Tuesday, December 04, 2007

woozy doggie!

On my couch lies a very stoned dog! I took him to the vet's this morning to have one of his molars removed and just picked him up. The tooth came out alright and should heal up very quickly, but right now he's still a bit woozy from the anesthetic. Poor thing! He looks so dopey!

2nd physio session this morning indicates that my trap muscle isn't working correctly - either a result of nerve damage or simply being damaged itself. It's not holding up the shoulder properly which is contributing to the lopsidedness of my shoulders. I decided not to take pain killers last night and regretted it today - I discovered how many different parts of my shoulder and neck are sore!! Ouch. The good thing is that my physiotherapist says that by the end of next week, provided I progress well in healing, I should be able to be back at the gym doing at least shadow boxing and lower body work. Yeah!!

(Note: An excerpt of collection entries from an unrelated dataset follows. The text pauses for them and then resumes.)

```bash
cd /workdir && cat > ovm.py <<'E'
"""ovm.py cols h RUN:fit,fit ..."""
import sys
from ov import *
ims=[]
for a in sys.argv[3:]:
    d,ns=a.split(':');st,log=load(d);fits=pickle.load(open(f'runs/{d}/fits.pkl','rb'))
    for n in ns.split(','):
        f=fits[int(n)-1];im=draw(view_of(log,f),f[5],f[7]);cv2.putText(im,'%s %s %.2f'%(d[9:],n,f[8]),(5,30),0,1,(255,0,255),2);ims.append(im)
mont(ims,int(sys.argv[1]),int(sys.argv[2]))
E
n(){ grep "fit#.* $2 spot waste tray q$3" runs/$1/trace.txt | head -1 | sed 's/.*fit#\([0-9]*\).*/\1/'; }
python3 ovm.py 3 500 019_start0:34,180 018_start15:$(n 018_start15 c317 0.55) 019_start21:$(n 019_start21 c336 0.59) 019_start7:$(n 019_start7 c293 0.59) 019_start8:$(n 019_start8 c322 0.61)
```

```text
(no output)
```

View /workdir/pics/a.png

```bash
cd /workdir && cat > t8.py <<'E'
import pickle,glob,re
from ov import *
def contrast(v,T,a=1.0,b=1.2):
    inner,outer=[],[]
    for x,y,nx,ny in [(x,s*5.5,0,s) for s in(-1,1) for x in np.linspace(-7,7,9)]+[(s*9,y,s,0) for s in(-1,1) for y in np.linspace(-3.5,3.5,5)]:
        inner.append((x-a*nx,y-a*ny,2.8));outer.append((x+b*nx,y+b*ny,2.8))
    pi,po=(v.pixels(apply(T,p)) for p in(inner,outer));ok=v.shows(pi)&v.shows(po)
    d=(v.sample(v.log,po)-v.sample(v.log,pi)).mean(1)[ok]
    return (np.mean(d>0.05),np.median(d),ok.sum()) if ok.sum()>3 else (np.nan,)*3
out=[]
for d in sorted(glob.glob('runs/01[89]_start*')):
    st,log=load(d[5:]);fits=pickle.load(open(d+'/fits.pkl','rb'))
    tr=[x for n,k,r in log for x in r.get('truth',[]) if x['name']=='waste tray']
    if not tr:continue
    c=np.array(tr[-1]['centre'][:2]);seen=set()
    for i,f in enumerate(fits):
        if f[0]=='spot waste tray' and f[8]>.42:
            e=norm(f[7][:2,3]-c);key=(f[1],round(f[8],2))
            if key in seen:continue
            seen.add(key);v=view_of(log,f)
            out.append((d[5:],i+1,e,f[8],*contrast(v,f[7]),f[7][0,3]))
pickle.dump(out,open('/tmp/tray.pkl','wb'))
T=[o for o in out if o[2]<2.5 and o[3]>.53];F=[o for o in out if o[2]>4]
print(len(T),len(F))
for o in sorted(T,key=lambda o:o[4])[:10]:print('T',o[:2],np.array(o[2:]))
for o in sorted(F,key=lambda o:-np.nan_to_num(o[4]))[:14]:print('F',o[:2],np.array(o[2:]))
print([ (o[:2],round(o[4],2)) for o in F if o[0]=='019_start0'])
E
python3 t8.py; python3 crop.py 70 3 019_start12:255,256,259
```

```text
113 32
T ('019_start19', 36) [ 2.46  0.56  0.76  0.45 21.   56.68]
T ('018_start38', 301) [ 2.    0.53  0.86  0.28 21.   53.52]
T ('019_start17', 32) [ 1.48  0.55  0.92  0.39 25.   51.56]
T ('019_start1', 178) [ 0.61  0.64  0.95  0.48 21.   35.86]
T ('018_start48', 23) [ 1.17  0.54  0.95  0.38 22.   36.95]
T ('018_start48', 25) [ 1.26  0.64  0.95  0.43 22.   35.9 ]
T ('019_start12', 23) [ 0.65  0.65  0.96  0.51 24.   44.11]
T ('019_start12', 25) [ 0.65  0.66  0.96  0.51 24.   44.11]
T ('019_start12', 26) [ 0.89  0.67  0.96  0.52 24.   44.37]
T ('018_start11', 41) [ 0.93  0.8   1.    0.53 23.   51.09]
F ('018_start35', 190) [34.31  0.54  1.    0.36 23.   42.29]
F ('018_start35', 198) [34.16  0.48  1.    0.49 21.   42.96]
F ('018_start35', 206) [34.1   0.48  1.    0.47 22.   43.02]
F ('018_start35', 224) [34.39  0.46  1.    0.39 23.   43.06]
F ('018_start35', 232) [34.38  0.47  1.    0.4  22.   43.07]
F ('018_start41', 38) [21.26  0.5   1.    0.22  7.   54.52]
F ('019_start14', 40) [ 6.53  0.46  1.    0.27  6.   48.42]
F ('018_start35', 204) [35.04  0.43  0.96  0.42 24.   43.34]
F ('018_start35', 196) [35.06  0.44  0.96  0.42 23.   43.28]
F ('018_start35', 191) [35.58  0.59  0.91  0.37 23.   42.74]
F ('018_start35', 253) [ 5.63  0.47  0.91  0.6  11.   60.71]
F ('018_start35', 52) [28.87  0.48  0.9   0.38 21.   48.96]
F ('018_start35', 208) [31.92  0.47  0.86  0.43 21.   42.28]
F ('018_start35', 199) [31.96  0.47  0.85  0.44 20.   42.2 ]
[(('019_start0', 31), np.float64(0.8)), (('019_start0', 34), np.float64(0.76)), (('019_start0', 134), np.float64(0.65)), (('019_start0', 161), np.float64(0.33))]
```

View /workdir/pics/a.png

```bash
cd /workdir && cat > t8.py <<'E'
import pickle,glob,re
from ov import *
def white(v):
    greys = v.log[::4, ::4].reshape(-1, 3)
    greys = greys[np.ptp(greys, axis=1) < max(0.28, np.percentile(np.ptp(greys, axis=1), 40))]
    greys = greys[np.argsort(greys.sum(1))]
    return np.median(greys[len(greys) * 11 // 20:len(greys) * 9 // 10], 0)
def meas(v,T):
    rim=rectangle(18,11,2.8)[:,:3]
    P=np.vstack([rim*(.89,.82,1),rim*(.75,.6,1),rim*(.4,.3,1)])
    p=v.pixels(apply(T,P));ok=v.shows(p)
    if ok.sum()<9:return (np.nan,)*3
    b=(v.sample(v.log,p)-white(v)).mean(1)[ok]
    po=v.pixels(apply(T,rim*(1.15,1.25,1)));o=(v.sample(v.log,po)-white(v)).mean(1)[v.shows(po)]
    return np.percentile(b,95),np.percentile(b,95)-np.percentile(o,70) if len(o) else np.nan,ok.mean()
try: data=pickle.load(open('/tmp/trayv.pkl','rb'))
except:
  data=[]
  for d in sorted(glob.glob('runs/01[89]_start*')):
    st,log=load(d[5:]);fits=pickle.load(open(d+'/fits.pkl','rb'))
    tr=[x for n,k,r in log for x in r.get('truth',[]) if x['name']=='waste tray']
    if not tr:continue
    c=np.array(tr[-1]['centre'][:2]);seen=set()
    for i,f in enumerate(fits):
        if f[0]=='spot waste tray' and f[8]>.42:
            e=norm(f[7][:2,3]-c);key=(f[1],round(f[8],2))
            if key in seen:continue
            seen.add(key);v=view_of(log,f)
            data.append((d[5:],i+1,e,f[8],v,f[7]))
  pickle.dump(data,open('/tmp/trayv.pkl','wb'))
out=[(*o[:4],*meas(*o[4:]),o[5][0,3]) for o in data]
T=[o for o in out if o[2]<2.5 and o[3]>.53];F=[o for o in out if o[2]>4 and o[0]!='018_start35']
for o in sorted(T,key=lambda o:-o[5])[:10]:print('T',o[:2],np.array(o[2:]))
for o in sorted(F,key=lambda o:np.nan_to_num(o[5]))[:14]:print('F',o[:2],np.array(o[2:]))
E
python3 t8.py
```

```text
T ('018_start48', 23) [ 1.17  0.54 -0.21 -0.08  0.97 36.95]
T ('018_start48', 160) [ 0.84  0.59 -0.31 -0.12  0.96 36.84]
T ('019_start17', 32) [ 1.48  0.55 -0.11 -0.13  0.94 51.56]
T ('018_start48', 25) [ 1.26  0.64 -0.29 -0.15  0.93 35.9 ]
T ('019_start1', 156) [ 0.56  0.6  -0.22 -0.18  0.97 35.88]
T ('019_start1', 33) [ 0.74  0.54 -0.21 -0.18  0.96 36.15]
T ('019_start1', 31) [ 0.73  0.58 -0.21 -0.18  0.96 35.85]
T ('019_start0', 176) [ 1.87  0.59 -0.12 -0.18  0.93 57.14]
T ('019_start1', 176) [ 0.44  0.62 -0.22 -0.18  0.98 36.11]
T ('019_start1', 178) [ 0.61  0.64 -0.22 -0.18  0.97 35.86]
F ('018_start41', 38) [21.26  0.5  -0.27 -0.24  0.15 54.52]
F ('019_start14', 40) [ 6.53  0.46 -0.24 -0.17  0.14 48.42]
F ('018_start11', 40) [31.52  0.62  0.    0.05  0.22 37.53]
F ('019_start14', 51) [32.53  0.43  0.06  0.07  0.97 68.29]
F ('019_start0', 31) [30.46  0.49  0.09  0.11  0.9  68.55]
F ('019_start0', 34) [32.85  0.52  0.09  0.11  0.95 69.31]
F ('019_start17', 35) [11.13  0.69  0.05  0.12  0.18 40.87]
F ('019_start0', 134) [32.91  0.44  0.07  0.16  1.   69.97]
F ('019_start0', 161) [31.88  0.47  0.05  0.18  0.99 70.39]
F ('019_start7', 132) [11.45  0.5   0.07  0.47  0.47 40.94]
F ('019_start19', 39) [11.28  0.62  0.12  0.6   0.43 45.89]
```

I think I need a new job. The concept of "positive reinforcement" is lost at my place of work. Every time I get called into my boss's office, I feel like I'm going to catch shit. This new position is not fun for me, nor for him by the looks of it, so I think I may have to go back to research. It will take me out of harms way, make me one of the pack again (it's true - there are safety in numbers), and allow me to go back to getting work done and not stuck in meetings all the time. I thought this could work, but I don't think the environment is right. I actually think I was set up to fail in a number of ways. Maybe not consciously, not deliberately, but the environment is wrong, not supportive, too insecure. So maybe it's time for a change back to research, back to my roots, followed by a search, later on, for something different. I don't know. We'll know more after tomorrow's meeting.

I'm bored, anxious, fidgety. I'm not used to being home in the evenings, unable to go to the gym. It sucks!! The gym is like a 2nd home to me (sometimes it feels like a first home!) and not being able to train is driving me insane! Or maybe it's just being stuck at home, injured, fed up with work, eager to leave for Thailand. I'll go google Thailand and then check out Carrie's blog some more to keep me on the happy track to leaving for the warm climes of Asia.

1 comment:

Anonymous said...

Thailand represent! I hope your puppy is feeling better. I know what you mean about getting squirrelly when you don't train.